A case study of a child with PTSD reported remission from behavioral dysregulation after receiving procedural ketamine.15
Drawbacks and Potential Adverse Effects
The main concern regarding the use of ketamine for anxiety disorders is the lack of a road map regarding maintenance, Dr Masand noted.
“At COPE, we have found that roughly 30% to 40% of our patients being treated with ketamine require maintenance infusions, and we highly personalize this approach so that patients can identify early signs of recurrence or relapse and we can devise a treatment schedule to prevent them,” he said.
Some patients continue treatment with pharmacotherapy, including standard antidepressants, benzodiazepines, or a mood stabilizer such as valproate and some patients become more receptive to psychotherapies such as CBT,” he stated.
However, “there is very little data regarding what happens long-term in this patient population.”
“Most side effects are mild and transient,” Dr Masand reported. “Patients must be monitored because of potential increases in blood pressure and pulse.”
Additional adverse events include nausea or vomiting, which are also mild and transient. Patients may be pre-treated with prophylactic anti-nausea medication, such as ondansetron, to pre-empt these symptoms, he said.
Some patients experience dissociation, or an out-of-body experience, which is also usually transient but seen by some patients as “annoying,” he noted. “Dissociative experiences are sometimes seen as a biomarker for insufficient response and suggest that the dose should be increased.”
Providers should be aware that cystitis and lower urinary tract pathologies (eg, detrusor over-activity) have been reported in long-term ketamine users, but typically only at high doses.16
Ketamine’s psychedelic effects make it a” popular recreational drug.”16 At lower doses, the predominant effects are stimulating, and users experience mild dissociation with hallucinations and a distortion of time and space. However, higher doses can induce more severe, schizophrenia-like symptoms and perceptions.16 Although these effects resolve rapidly, long-term use “can cause more pronounced and persistent neuropsychiatric symptoms. For this reason, ketamine should be “used cautiously with other drugs that alter mood and perception, including alcohol, opioids, benzodiazepines and cannabis.”16
“Ketamine for treatment-resistant depression has a robust evidence base and a rapidly-growing evidence base for its use in anxiety disorders,” Dr Masand said.

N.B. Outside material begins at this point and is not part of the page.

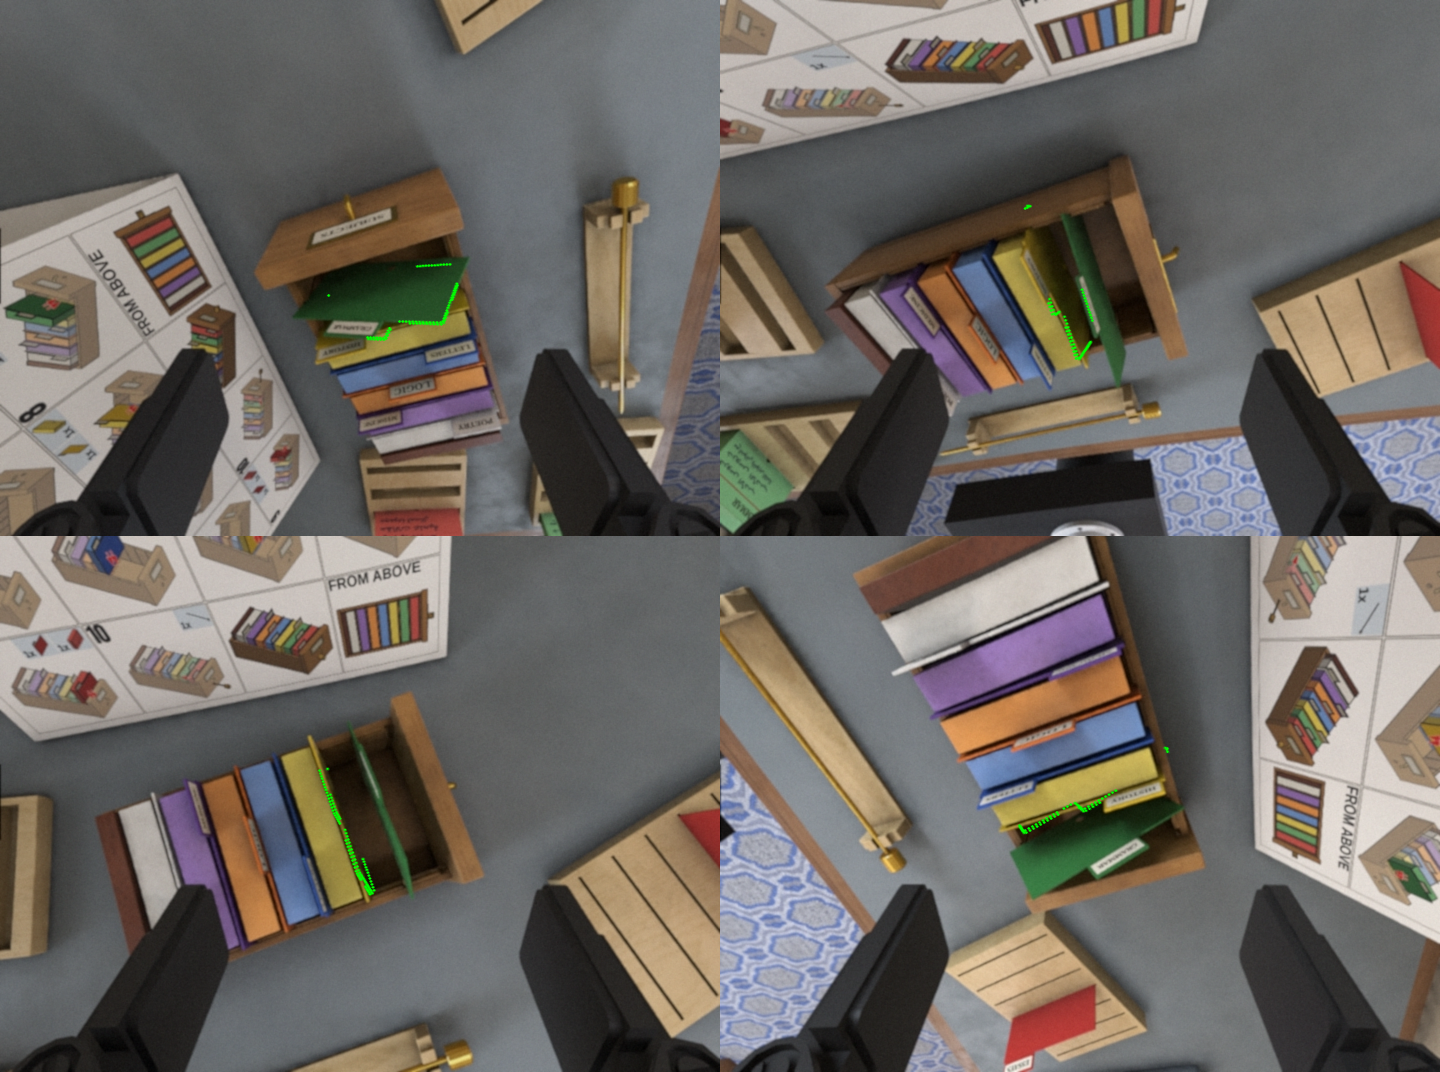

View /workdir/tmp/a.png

“Given the gaps in current treatment, this promising agent is occupying a more promising role in treatment of anxiety disorders, such as PTSD. Considering how common PTSD is, ketamine can make an important difference for a large number of people who suffer from this debilitating condition,” he concluded.

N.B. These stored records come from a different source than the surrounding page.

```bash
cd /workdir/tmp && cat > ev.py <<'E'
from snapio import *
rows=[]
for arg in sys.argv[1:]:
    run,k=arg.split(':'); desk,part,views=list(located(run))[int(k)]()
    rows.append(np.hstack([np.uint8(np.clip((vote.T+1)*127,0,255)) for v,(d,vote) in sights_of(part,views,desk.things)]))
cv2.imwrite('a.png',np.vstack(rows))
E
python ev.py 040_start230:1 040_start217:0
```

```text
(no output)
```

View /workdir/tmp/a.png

First Person Account of Ketamine Therapy: An Interview with Kimberly Palmer
To gain insight into the experience of ketamine treatment in a person with depression and anxiety, Psychiatry Advisor interviewed Kimberly Palmer of Los Angeles, California. Ms Palmer received treatment at the Ketamine Clinics of Los Angeles (https://www.ketamineclinics.com). Ms Palmer works as a program manager for a consulting company where she organizes and runs corporate events for small groups.
Psychiatry Advisor:What made you decide to pursue ketamine treatment?

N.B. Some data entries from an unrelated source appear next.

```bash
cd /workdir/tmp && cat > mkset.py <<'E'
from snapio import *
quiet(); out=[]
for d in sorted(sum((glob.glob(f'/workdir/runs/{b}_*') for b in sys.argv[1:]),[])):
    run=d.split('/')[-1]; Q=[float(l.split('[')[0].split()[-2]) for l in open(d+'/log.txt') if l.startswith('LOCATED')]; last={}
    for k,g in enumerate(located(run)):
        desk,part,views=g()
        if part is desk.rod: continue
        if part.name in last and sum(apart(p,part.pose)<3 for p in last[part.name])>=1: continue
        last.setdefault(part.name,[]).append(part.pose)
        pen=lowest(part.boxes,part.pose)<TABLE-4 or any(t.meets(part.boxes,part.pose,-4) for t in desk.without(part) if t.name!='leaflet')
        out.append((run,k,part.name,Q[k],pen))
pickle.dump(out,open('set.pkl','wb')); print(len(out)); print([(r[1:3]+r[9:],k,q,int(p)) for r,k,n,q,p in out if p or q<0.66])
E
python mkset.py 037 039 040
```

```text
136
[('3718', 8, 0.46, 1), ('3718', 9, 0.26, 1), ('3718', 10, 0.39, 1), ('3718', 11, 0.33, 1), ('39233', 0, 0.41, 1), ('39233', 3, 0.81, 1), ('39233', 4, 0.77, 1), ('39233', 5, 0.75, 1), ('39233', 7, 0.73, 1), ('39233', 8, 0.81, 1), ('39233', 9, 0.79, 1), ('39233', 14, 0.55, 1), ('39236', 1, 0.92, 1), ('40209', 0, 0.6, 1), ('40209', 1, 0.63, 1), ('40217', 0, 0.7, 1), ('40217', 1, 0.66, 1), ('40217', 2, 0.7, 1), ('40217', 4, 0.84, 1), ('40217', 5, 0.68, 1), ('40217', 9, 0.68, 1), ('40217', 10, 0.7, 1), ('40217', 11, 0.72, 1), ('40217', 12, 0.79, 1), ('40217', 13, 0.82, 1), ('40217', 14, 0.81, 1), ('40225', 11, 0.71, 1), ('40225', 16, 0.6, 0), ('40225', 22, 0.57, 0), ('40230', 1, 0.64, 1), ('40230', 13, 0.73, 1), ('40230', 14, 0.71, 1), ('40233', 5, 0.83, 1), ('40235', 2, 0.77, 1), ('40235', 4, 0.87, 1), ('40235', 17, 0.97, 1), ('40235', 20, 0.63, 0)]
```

Ms Palmer:I was raised in an abusive home, and as an adult I had severe major depression, as well as anxiety. I was treated with medications, such as antidepressants, but they had many adverse events and they ended up making me feel like a zombie, so I discontinued them. I managed okay for a while, but then I had another major depressive episode.
I was receiving psychotherapy at the time and it was only moderately helpful — not enough to stop the episode. Fortunately, I knew someone who works at a ketamine clinic. She told me how many patients had been helped by ketamine and I was interested, mostly because the adverse events of ketamine seemed mild and are not long-term.
Psychiatry Advisor: What were your experiences during your infusion?
Ms Palmer: I felt incredible during the infusion. The best way I can describe it is by referring to the movie Avatar, specifically the scene in which the protagonist is walking through a jungle at night for the first time and touching all the plants, which light up with pretty colors—very vivid, colorful, and not linear. There was the sensation of being on a sort of roller coaster, riding through different scenes.
At one point, it felt as though my chair was on a cloud. Then suddenly, the chair disappeared and I was floating on the cloud. It was a wonderful experience.
Psychiatry Advisor: How did the ketamine treatment affect you afterwards?
Ms Palmer: After only one treatment, it was as if a switch had flipped in my brain that allowed me to digest things and move beyond my trauma. Before the infusion, a lot of what was going on with me had to do with self-esteem issues and negative self-talk. These were behaviors learned over many years. After the infusion, the negative self-talk immediately disappeared. All of those thoughts — such as telling myself I am not good enough — that were preventing me from working through emotional issues, were resolved. I was able to start looking at things more objectively rather than taking them personally, and not take on responsibility for other people’s emotions and reactions.
I am currently working with a therapist and a life coach to help me feel more comfortable with communication because I was raised not to ask for things and to put up with anything I’m asked to do. As a result, I have developed a much more positive outlook of myself and the world.
Psychiatry Advisor: How many ketamine treatments have you had?
Ms Palmer: Over a 6-month period I had 6 treatments, which were all very helpful. Then, 6 months after the conclusion of this first series of treatments, some new issues came up, so I received 2 more — one regular 60-minute treatment and one extended 90-minute treatment.
Recently, with the holidays coming up, I decided to pre-empt the effect of some stressors and have another treatment. My most recent infusion took place the day after my father passed away. I noticed that during the infusion, I was able to steer myself away from negative thoughts about that issue. Although I cannot control what visions or experiences I might have, I do have some control over the direction of my thoughts and the after-effects have been positive and helpful.
Psychiatry Advisor: Did you have any adverse events from the treatments?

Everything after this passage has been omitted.